Самые неприятные разговоры приходилось вести с Агафием – государственным казначеем, от которого во многом зависело получение денежных средств для нашего предприятия. В противоположность Евсевию, он был худ и суетлив. Этот способный на всякое зло интриган, возомнивший о своем уме и весьма завистливый человек, с низким недоброжелательством смотрел на мое возвышение и вредил при всяком удобном и неудобном случае. К счастью, василевс обратил в прах все его происки и сослал его на остров Хиос, когда обнаружилось, что отчеты государственной сокровищницы не соответствуют действительности. Принимал участие в подготовке экспедиции в Таврику также Исидор Антропон – логофет дрома, по своей должности ведавший сношениями с иностранными государствами и варварами, хотя он и был ничтожеством, – но с ним имел дело магистр Леонтий Хрисокефал, а не я.

У меня было достаточно забот и без логофета. Целыми днями я метался из Вуколеонфа в арсенал, из арсенала во дворец, а оттуда снова в порт, едва успевая проглотить кусок хлеба, как будто бы я был не патрикий, а простой поденщик. Василий мне говорил:

– Бей их жезлом! Сокруши их, но не медли!

Но однажды он сердито посмотрел на меня и постучал пальцем по мраморному столу.

– Мне известно о тебе… Читаешь стихи и диалоги Платона. Не до стихов теперь. Ногами растопчу риторику Демосфена и силлогизмы Аристотеля! Брошу в огонь легкомысленные произведения поэтов! Мне нужны воины, а не музы! Закрою школы, усмирю болтунов, но научу ромеев сражаться! Трусливых псов, возвращающихся на свою блевотину!

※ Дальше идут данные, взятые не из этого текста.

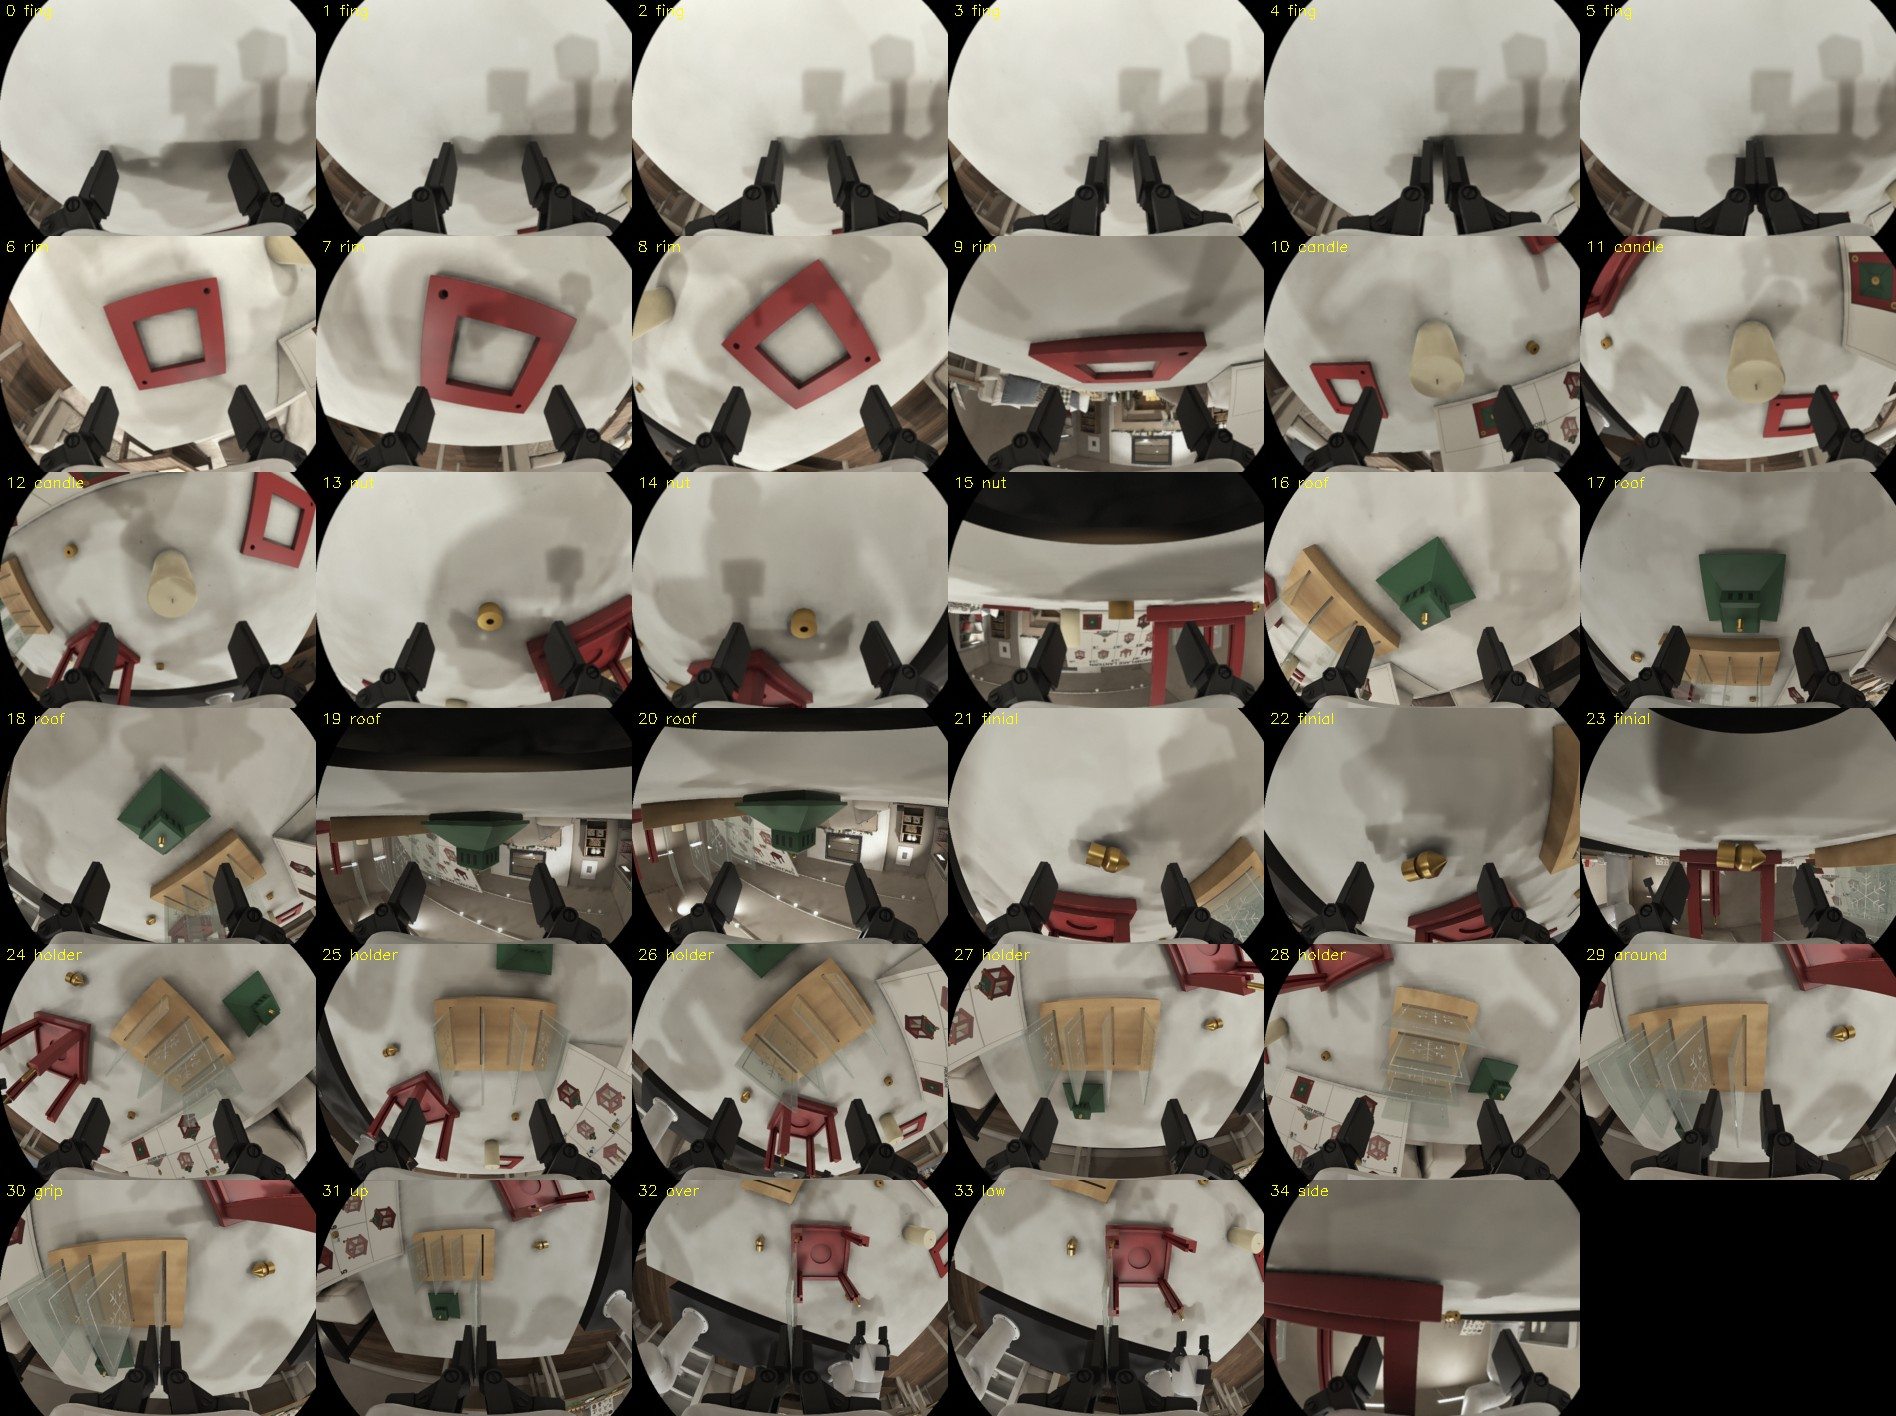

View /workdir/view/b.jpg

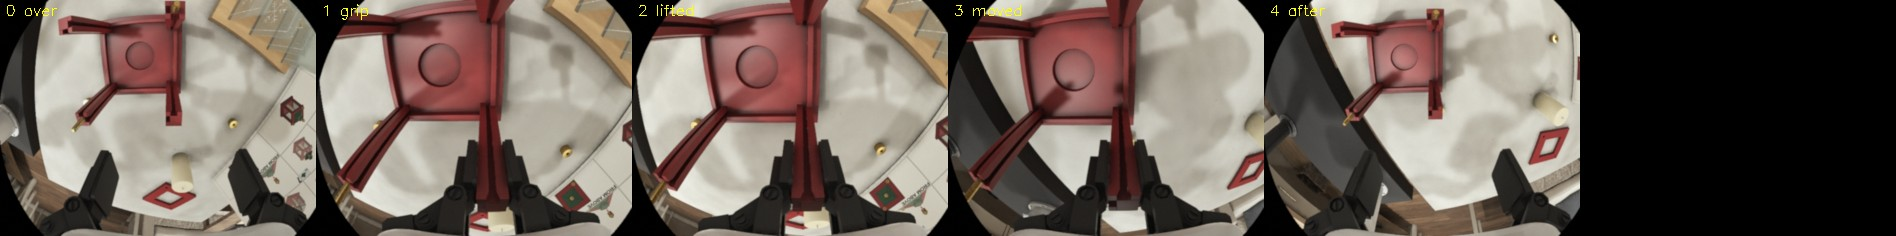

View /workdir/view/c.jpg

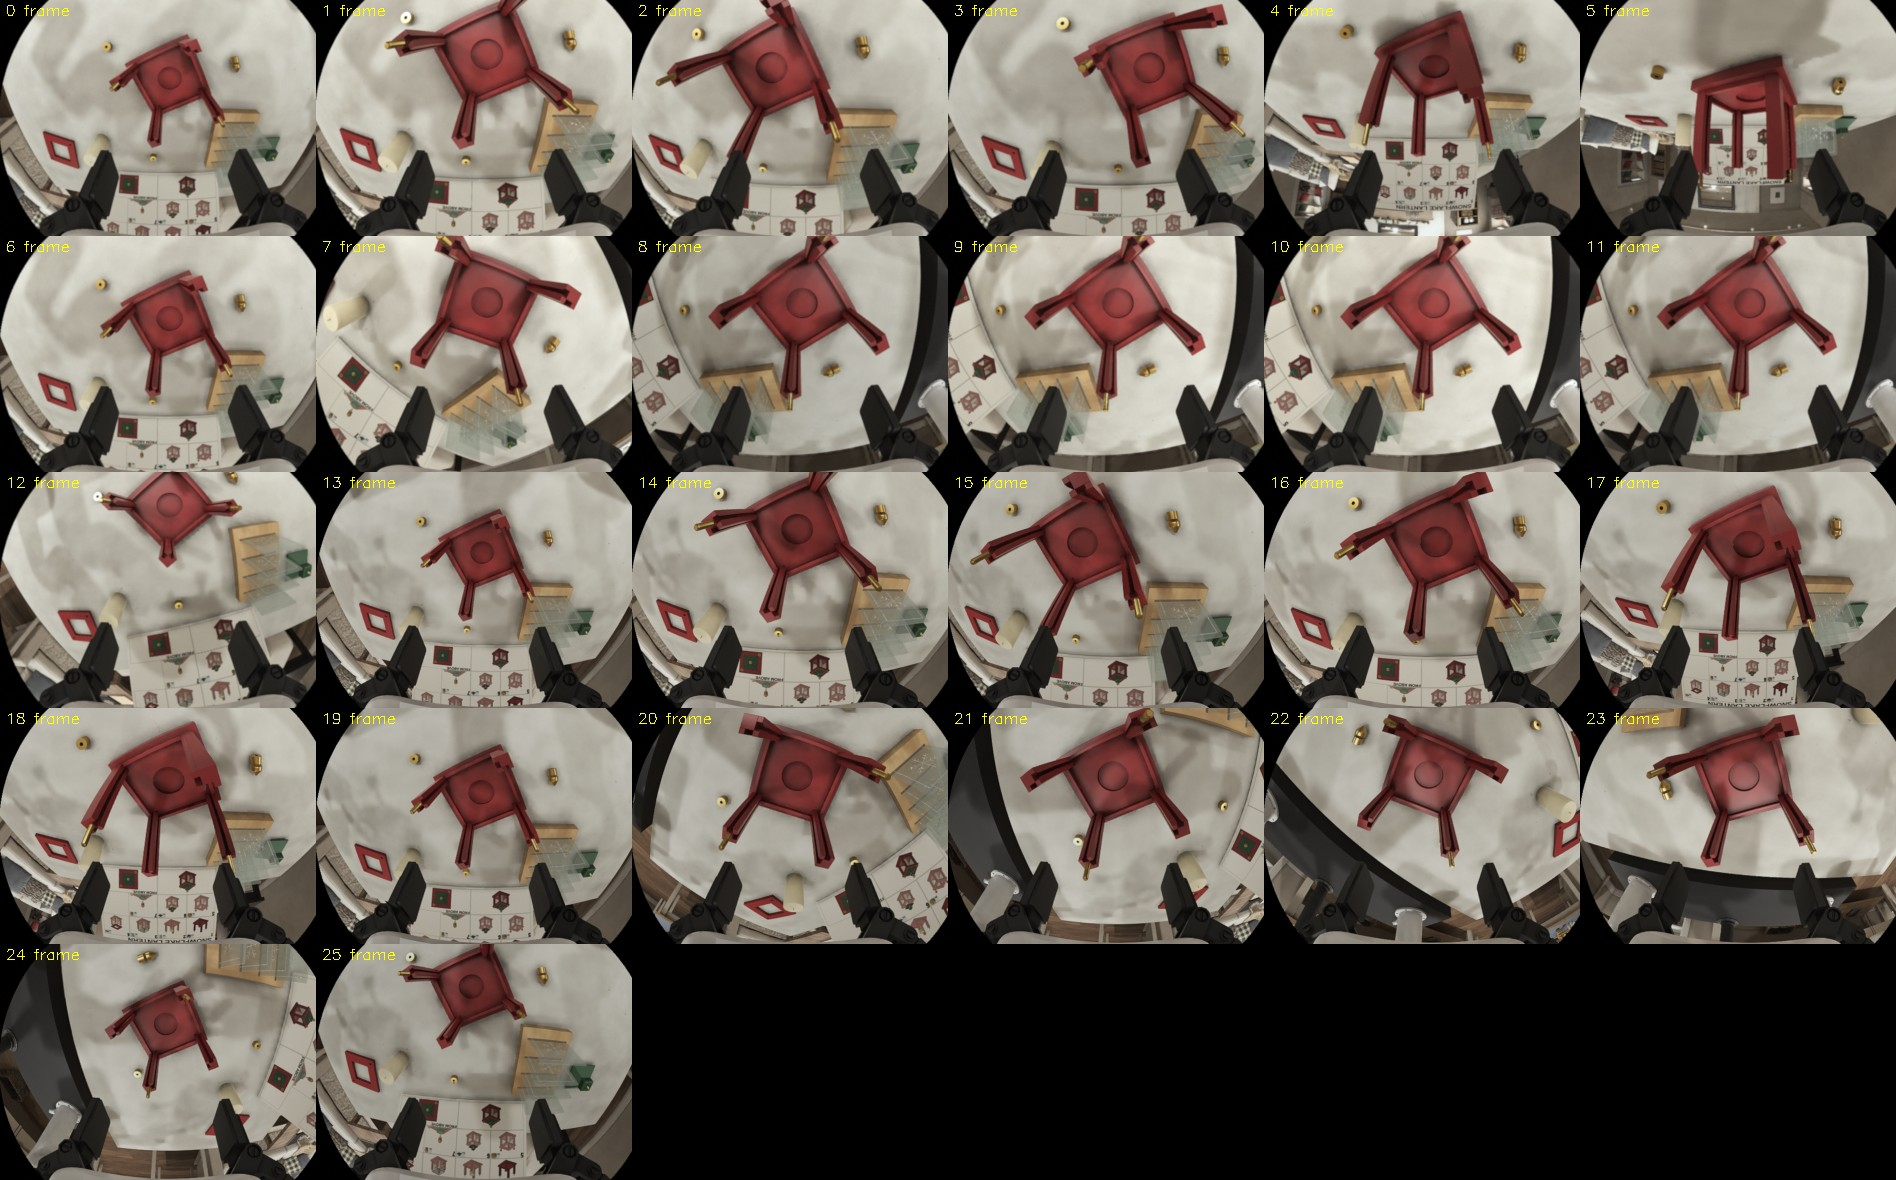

И я заушал, грозил ссылкой на острова или темницей, не зная покоя ни днем, ни ночью. Но иногда вдруг представлял на мгновение залу малахитовых колонн, сияющие глаза Анны – иостанавливался, прерывая речь на полуслове.

– Что с тобой? – спрашивали меня.

– Ничего.

Люди многозначительно покашливали и переглядывались. Агафий уже шипел, нашептывал что-то влиятельным друзьям, – змея, ползущая у ног господина. Даже Никифор Ксифий, с которым я в те дни делил труды, по-дружески спросил меня:

– Что с тобою, патрикий? Странный ты человек! Муж, наделенный крепостью в мышцах и разумом, осыпанный милостями благочестивого, а презираешь радости жизни. Другие имеют жен, потомство, приобрели имения, а ты тратишь средства на переписку книг, как будто они могут заменить человеку земные блага. Почему ты не хочешь быть таким, как все?